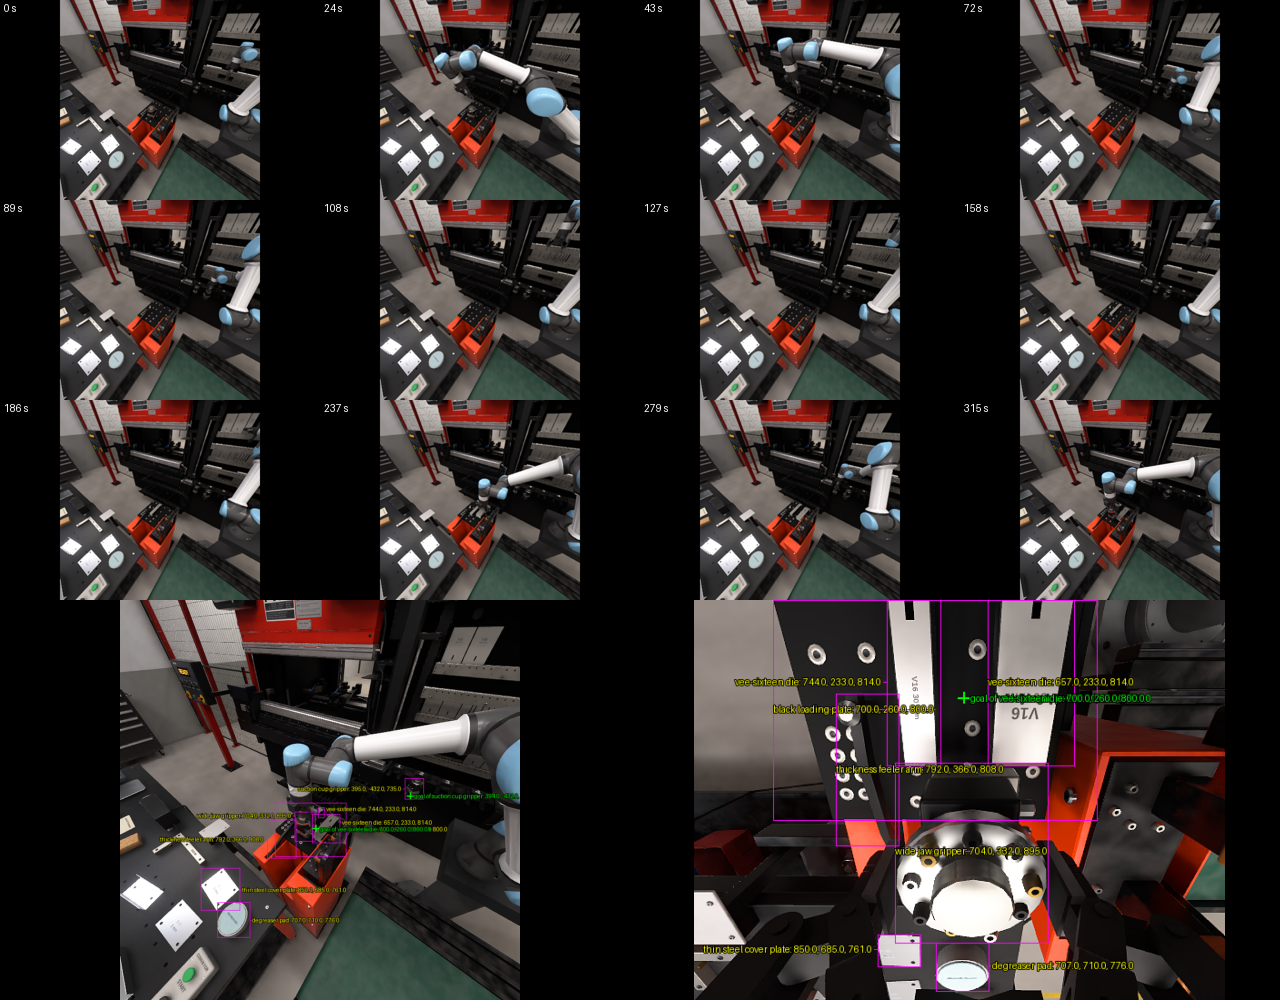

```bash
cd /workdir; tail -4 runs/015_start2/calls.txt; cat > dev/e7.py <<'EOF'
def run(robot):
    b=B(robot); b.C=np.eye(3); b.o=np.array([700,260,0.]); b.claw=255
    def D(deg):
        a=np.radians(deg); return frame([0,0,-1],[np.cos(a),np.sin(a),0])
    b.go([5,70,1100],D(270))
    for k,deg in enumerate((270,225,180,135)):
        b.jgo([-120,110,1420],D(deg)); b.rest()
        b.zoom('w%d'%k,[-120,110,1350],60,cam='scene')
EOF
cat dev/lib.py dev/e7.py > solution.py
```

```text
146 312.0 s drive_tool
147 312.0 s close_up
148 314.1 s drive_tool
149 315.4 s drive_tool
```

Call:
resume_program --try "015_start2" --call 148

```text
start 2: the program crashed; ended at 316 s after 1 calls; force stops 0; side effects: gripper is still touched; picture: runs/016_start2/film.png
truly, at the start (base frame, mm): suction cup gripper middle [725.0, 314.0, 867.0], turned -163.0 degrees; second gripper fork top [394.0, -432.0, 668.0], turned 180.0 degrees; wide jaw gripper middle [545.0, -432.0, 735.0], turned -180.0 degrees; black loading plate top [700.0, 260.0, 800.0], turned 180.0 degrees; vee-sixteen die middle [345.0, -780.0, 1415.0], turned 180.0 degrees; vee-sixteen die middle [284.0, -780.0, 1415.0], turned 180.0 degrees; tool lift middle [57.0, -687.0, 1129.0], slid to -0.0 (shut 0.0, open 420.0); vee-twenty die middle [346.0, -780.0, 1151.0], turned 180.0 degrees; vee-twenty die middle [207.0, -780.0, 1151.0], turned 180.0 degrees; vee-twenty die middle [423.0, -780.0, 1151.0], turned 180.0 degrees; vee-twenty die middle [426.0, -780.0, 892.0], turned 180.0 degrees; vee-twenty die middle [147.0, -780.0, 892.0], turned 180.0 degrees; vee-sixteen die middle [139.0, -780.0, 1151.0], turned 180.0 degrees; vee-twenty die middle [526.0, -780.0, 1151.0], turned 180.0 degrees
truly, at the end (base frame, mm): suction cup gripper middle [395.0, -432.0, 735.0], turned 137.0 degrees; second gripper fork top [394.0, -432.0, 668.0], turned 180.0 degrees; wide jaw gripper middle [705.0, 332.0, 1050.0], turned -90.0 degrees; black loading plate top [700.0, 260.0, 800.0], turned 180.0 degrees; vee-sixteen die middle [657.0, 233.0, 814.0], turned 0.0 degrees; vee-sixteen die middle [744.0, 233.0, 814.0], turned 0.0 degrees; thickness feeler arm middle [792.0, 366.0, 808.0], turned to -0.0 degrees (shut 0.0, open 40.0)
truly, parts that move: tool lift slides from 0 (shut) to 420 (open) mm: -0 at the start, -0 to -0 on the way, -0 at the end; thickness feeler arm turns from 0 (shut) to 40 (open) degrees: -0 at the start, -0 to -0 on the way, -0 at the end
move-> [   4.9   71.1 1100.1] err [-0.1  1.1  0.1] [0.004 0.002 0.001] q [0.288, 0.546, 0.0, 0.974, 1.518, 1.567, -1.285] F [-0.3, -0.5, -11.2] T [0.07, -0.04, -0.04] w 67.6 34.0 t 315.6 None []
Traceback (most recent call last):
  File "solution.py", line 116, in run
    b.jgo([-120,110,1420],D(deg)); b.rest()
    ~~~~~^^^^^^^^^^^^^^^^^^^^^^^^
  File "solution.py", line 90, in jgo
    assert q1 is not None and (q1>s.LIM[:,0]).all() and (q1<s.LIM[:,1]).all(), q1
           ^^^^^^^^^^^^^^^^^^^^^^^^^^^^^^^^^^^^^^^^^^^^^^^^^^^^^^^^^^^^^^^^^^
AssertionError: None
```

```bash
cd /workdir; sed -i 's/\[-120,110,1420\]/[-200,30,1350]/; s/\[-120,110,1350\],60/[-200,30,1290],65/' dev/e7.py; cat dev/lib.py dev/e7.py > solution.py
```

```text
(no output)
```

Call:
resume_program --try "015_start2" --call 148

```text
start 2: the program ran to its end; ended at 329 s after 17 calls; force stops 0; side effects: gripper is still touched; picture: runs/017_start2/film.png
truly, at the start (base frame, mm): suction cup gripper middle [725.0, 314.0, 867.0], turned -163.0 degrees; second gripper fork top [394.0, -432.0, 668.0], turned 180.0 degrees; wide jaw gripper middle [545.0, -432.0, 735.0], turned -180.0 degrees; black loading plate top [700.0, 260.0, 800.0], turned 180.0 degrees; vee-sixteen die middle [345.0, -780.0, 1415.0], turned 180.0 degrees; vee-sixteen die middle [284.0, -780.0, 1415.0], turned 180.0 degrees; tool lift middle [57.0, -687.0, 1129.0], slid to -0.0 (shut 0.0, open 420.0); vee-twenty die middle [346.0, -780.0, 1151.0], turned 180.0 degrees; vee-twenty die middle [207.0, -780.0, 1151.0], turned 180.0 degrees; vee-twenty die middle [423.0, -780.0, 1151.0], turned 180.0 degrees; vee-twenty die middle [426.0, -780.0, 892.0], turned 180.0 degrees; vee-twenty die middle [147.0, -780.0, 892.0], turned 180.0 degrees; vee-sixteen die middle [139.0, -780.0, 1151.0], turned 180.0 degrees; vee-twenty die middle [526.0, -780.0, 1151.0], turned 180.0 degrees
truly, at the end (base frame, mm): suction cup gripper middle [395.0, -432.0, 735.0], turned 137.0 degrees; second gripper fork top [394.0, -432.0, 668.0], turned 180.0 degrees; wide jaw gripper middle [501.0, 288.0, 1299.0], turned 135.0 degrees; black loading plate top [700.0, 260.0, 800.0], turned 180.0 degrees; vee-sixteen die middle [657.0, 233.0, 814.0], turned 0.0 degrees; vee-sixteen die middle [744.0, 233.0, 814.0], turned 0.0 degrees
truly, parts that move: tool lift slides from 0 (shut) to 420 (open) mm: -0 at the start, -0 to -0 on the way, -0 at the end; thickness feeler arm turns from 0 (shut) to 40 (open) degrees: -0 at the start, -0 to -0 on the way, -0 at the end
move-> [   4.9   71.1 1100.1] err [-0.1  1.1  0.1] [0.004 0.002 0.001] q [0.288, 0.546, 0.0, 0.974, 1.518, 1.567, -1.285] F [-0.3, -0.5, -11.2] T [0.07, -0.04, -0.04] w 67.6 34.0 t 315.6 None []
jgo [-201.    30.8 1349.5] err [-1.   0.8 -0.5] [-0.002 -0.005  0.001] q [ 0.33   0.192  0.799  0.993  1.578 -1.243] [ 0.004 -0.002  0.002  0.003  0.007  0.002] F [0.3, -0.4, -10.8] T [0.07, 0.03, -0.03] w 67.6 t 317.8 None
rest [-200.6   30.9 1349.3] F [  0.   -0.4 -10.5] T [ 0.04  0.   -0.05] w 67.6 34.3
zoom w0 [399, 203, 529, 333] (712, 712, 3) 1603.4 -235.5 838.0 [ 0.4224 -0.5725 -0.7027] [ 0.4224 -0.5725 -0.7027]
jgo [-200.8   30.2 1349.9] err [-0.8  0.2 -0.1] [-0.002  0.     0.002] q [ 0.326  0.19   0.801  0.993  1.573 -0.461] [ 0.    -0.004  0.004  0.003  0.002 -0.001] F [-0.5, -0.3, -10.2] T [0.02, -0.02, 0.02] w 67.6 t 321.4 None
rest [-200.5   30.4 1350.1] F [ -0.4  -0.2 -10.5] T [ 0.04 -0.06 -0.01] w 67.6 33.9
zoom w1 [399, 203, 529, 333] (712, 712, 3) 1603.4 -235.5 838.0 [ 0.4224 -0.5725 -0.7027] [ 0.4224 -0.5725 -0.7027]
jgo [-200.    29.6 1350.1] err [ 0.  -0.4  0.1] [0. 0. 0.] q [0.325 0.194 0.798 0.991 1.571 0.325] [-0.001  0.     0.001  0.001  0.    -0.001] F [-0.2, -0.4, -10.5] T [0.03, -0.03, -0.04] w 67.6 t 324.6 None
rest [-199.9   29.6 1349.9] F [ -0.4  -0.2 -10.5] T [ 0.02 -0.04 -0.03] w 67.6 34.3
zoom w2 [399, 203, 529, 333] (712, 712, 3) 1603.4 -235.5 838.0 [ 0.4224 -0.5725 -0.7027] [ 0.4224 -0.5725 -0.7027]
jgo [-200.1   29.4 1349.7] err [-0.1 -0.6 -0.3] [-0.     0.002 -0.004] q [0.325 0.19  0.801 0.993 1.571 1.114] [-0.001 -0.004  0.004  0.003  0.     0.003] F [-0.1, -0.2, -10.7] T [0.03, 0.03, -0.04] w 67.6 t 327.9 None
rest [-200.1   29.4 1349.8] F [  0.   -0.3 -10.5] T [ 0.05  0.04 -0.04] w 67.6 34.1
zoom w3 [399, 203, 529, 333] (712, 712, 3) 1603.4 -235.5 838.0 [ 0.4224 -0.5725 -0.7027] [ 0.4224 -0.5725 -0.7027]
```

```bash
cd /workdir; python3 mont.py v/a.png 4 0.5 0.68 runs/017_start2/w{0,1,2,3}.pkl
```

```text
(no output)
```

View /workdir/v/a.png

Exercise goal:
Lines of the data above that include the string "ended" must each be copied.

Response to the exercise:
start 2: the program crashed; ended at 316 s after 1 calls; force stops 0; side effects: gripper is still touched; picture: runs/016_start2/film.png
start 2: the program ran to its end; ended at 329 s after 17 calls; force stops 0; side effects: gripper is still touched; picture: runs/017_start2/film.png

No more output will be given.